Yoggie Musgrove pushed boundaries, inspired many Austin musicians

“Back when Sixth Street was really a mecca for real music and craftsmanship,” Temple said he and Musgrove pushed the boundaries of funk and soul with Hot Buttered Rhythm and Blaze. These bands “helped reshape” the scene into what it is today. 

“You're talking about a Black man that shaped the lives of young white kids, because (that's who) used to come hear us play at the Mercury,” Temple said. 

“I was just a punk-hippie immigrant kid in the mid-late '90s and the streets of Austin were my school,” Brazilian musician and Frederico7 frontman Frederico Do Mar wrote on Facebook on Friday. “Throughout the decades Yoggie continued to be the best bass player in town and I can vividly remember the many Hot Buttered Rhythm shows that enlightened my soul.”   

Nick Malkiewicz, a member of Blaze who performs and records as DJ NickNack, called himself “one of the fortunate ones” who shared stage and studio time with Musgrove.  “He dripped the funk out of every pore. He lived in the pocket, yet he never seemed rigid. To me, he's the gold standard bass player,” Malkiewicz said. 

Musgrove was a quiet man with a strong spiritual core who understood “what he was put here to do,” Temple said. 

“He could minister to people with just his energy or just his words,” he said. 

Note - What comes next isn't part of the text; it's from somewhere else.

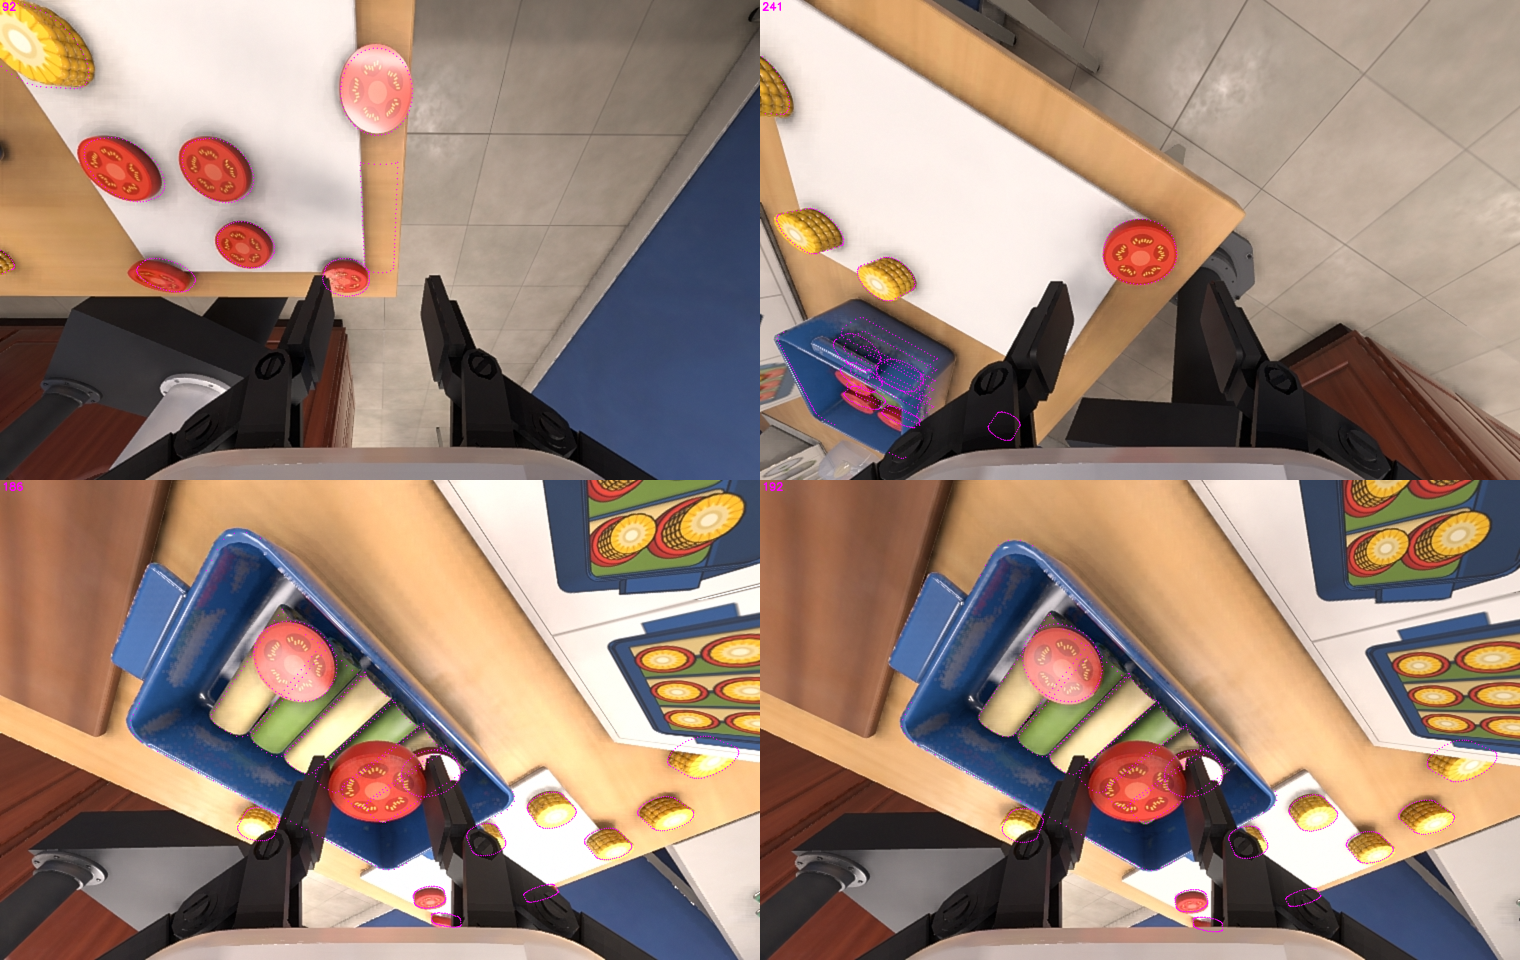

His wife of nearly 14 years, Brenda Musgrove described him as “a cut and dry type.” He wasn’t pretentious. “He didn't have facades and he didn't engage in unnecessary platitudes,” she said. 

Brenda Musgrove stood behind her future husband singing in the church choir for five years before they ever spoke. One night she was at Cedar Street Courtyard downtown fending off suitors, but wanting to “dance with somebody platonically.” When Yoggie Musgrove showed up because he had friends in the band, she decided it would be safe to “dance with the guy from church.”

The two went out afterward and romance bloomed. 

Though her husband loomed large in stature, she said he was “really a sensitive man not afraid to cry, not afraid to say ‘I love you.’ And he was a big kid.” 

“People don't understand how good an athlete this dude was,” Temple said, adding that Musgrove “whipped a lot of tail in racquetball.”

In the later years of his life, Musgrove scaled back on “street playing,” focusing more on using his music to serve the church, Shahid said.    

“Musicians are (in) a very fought over area of society because you can take music any direction, negative or positive,” he said. 

But Musgrove's legacy in Austin music will live on through his broad influence. 

“There's no genre that was not affected. Not one. There was no musician that was not affected. Not a one. I say this emphatically,” Temple said.

“It didn't matter whether it was urban. It didn't matter whether it was Steve Bruton. It didn't matter whether it was Bonnie Raitt,” Shahid said. 

“He was part of the fabric of music, which brought international, national and local into one place.”

Musgrove is survived by his wife, Brenda Musgrove, and his daughter, Jaleesa Haynes, as well as Brenda Musgrove's large family who loved him like a brother and a son.